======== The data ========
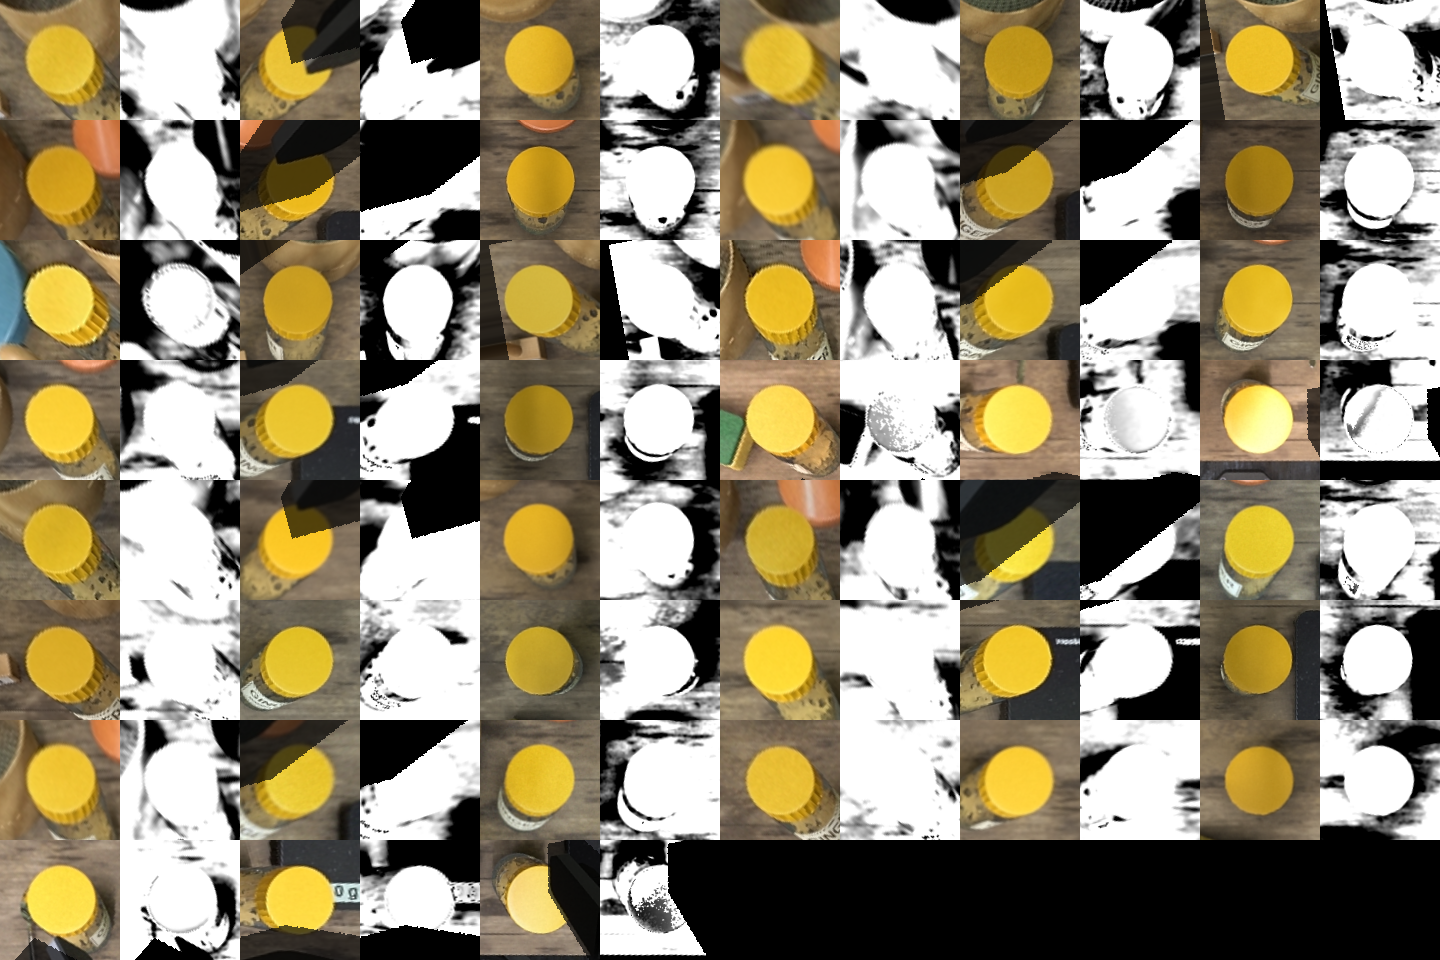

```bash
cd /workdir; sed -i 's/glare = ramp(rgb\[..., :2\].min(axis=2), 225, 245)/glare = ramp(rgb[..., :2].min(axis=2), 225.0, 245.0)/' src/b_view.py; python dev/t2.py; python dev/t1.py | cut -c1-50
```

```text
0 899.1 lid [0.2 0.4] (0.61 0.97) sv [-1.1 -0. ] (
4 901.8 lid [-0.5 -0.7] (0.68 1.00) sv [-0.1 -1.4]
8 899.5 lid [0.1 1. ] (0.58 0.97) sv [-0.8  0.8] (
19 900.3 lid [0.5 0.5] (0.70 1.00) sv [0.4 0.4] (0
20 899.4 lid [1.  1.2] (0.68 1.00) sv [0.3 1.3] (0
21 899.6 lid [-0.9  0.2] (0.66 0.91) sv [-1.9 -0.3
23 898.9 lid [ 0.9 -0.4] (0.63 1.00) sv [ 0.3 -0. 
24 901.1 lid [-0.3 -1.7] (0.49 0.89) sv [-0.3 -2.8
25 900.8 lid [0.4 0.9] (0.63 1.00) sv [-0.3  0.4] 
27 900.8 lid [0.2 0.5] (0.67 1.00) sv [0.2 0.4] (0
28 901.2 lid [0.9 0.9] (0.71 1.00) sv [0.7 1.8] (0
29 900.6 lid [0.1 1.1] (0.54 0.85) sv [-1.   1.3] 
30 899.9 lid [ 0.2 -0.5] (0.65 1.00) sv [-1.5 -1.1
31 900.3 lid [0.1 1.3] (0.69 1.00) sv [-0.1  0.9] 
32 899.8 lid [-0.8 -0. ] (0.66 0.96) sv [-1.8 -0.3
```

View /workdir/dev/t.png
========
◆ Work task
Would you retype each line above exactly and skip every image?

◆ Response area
```bash
cd /workdir; sed -i 's/glare = ramp(rgb\[..., :2\].min(axis=2), 225, 245)/glare = ramp(rgb[..., :2].min(axis=2), 225.0, 245.0)/' src/b_view.py; python dev/t2.py; python dev/t1.py | cut -c1-50
```

```text
0 899.1 lid [0.2 0.4] (0.61 0.97) sv [-1.1 -0. ] (
4 901.8 lid [-0.5 -0.7] (0.68 1.00) sv [-0.1 -1.4]
8 899.5 lid [0.1 1. ] (0.58 0.97) sv [-0.8  0.8] (
19 900.3 lid [0.5 0.5] (0.70 1.00) sv [0.4 0.4] (0
20 899.4 lid [1.  1.2] (0.68 1.00) sv [0.3 1.3] (0
21 899.6 lid [-0.9  0.2] (0.66 0.91) sv [-1.9 -0.3
23 898.9 lid [ 0.9 -0.4] (0.63 1.00) sv [ 0.3 -0. 
24 901.1 lid [-0.3 -1.7] (0.49 0.89) sv [-0.3 -2.8
25 900.8 lid [0.4 0.9] (0.63 1.00) sv [-0.3  0.4] 
27 900.8 lid [0.2 0.5] (0.67 1.00) sv [0.2 0.4] (0
28 901.2 lid [0.9 0.9] (0.71 1.00) sv [0.7 1.8] (0
29 900.6 lid [0.1 1.1] (0.54 0.85) sv [-1.   1.3] 
30 899.9 lid [ 0.2 -0.5] (0.65 1.00) sv [-1.5 -1.1
31 900.3 lid [0.1 1.3] (0.69 1.00) sv [-0.1  0.9] 
32 899.8 lid [-0.8 -0. ] (0.66 0.96) sv [-1.8 -0.3
```

View /workdir/dev/t.png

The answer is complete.